Talita de Lima - Existem desafios. O primeiro é o interno: o de se olhar no espelho e ver que seucorpo mudou, ver um acessório que quase faz parte do seu ser mas que aquilo não é você. O maior desafio interno é se conhecer novamente, conhecer seus limites,suas vontades. Eu não sou uma mulher cadeirante. Eu sou mulher e soucadeirante. E essa diferenciação foi um grande desafio. O outro é o desafio externo: lidar com o olhar das pessoas. Em um primeiro momento, no qual eu ainda estava fragilizada, foi muito difícil responder as perguntas das quais eu ainda não sabia direito a resposta, perguntas que eu não estava habituada a responder e aqueles olhares, olhares curiosos. Não tem problema nenhum em ser curioso, eu sou curiosa a tudo o que me é diferente e isso é bom. Quem precisava aprender a lidar com isso era eu e eu aprendi. Outro desafio, é que as pessoas não tem muita noção de como lidar com os cadeirante também, elas querem ajudar mas não sabem como, querem ter atitudes mas não sabem como e outras não percebem que precisam tomar certas atitudes quando um cadeirante está no local. E eu me pergunto por que isso acontece. Eu saio nas ruas e não vejo pessoas como eu. Porque eu não vejo? Elas existem! E esse tem sido meu atual desafio que ainda não foi superado, o desafio da inclusão.

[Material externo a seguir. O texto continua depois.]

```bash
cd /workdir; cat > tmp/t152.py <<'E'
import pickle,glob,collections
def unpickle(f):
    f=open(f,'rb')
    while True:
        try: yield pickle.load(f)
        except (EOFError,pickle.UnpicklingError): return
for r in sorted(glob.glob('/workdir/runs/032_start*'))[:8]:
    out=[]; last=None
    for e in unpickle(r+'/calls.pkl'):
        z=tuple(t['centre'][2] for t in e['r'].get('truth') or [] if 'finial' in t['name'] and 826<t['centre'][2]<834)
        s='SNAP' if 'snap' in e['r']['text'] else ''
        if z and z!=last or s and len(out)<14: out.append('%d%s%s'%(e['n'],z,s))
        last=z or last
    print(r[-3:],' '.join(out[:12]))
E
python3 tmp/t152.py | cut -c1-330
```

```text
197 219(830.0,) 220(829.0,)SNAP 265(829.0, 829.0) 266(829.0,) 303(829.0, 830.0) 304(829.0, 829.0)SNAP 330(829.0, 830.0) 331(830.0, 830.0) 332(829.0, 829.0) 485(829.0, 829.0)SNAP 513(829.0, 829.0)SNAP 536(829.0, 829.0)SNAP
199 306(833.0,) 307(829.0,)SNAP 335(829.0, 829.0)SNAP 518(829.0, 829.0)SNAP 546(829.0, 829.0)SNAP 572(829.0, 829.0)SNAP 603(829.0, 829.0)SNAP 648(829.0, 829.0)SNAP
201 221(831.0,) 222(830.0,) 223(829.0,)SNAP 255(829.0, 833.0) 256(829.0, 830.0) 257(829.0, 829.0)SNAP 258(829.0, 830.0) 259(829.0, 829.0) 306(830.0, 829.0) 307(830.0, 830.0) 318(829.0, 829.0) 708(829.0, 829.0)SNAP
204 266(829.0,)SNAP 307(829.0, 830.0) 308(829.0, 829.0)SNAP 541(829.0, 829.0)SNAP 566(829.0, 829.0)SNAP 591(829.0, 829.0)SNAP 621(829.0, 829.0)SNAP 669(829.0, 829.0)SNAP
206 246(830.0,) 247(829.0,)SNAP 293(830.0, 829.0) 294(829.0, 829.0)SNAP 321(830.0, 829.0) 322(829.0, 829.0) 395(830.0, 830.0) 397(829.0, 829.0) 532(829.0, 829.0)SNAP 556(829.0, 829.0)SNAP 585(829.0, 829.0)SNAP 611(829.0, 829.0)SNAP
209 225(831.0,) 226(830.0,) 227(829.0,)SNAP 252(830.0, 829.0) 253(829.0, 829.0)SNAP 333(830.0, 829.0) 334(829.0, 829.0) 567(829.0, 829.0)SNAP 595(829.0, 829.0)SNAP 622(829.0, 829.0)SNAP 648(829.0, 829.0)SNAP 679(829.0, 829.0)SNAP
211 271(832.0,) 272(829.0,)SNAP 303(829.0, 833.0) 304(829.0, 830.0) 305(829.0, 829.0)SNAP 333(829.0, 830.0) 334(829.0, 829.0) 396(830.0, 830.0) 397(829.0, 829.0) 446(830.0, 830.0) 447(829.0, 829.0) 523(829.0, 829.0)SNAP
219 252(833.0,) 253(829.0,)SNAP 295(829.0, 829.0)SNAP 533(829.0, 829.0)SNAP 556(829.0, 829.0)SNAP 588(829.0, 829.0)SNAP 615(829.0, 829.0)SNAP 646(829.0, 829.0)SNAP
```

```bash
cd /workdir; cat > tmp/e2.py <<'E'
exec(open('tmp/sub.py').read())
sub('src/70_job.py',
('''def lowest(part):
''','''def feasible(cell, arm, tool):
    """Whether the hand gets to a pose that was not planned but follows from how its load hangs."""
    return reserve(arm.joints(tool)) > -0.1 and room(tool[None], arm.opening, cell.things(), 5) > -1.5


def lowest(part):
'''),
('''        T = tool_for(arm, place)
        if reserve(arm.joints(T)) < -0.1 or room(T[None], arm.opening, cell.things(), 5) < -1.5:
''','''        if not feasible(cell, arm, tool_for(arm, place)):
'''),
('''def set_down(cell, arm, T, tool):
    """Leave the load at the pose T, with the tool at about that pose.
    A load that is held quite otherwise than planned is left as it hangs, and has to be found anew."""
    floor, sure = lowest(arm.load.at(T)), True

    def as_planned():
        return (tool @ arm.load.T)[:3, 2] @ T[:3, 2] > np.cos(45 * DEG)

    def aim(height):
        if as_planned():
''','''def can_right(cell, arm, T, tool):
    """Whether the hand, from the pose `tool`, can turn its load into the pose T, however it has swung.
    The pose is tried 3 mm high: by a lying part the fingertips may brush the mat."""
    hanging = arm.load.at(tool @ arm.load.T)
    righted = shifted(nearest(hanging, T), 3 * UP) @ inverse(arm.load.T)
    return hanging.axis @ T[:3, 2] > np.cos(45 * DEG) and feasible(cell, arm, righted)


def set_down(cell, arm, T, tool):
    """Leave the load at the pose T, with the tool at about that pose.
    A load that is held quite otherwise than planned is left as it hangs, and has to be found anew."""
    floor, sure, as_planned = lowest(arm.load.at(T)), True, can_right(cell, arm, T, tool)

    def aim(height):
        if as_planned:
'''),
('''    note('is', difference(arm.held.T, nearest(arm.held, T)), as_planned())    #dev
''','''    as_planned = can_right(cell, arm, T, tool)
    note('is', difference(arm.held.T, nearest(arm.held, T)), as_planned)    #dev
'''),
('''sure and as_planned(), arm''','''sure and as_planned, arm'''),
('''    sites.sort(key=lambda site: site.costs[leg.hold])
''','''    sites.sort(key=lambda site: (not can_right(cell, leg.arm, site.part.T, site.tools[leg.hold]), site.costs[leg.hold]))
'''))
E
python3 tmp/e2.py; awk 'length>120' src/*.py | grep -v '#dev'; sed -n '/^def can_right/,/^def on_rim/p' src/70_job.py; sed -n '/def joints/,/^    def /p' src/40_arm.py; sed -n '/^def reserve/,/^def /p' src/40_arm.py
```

O cadeirante sofre exclusão social?

Talita de Lima - Sim, talvez não propositalmente, mas as cidades, os ambientes sociais e até mesmo ambientes de trabalho e estudo, em sua maioria, não são arquitetados de formas acessíveis. As pessoas acabam perdendo o contato com esse outro tipo de realidade e quando vêm um cadeirante em um ambiente surge estranheza, curiosidade.

Como é a locomoção de cadeirantes em Taubaté?

Talita de Lima - Na cidade de Taubaté, se você é cadeirante e não tem um amigo habilitado, habilitação e carro ou dinheiro pra taxi, você não sai de casa. Existe alguns ônibus adaptados, mas eu só consigo usa-los se eu estiver acompanhada, sozinha eu não chego nem no ponto de ônibus.

Como é sua vida social e quais são seus hobbies?

Talita de Lima - A minha vida social é extremamente ativa, eu namoro, sou cercada de amigos, saio todos os finais de semana, viajo e faço tudo que sinto vontade. Eu gosto muito de ler e assistir filme, gosto de sair pra comer com meus amigos e minha namorada.

Quais são seus planos futuros?

Talita de Lima - Meu plano mais próximo e viável no momento é a CNH, apesar de ser um valor alto pro meu orçamento, tenho guardado dinheiro e acredito que esse é um passo a mais pra minha independência. Fora esse plano, estou trabalhando para conseguir terminar a faculdade.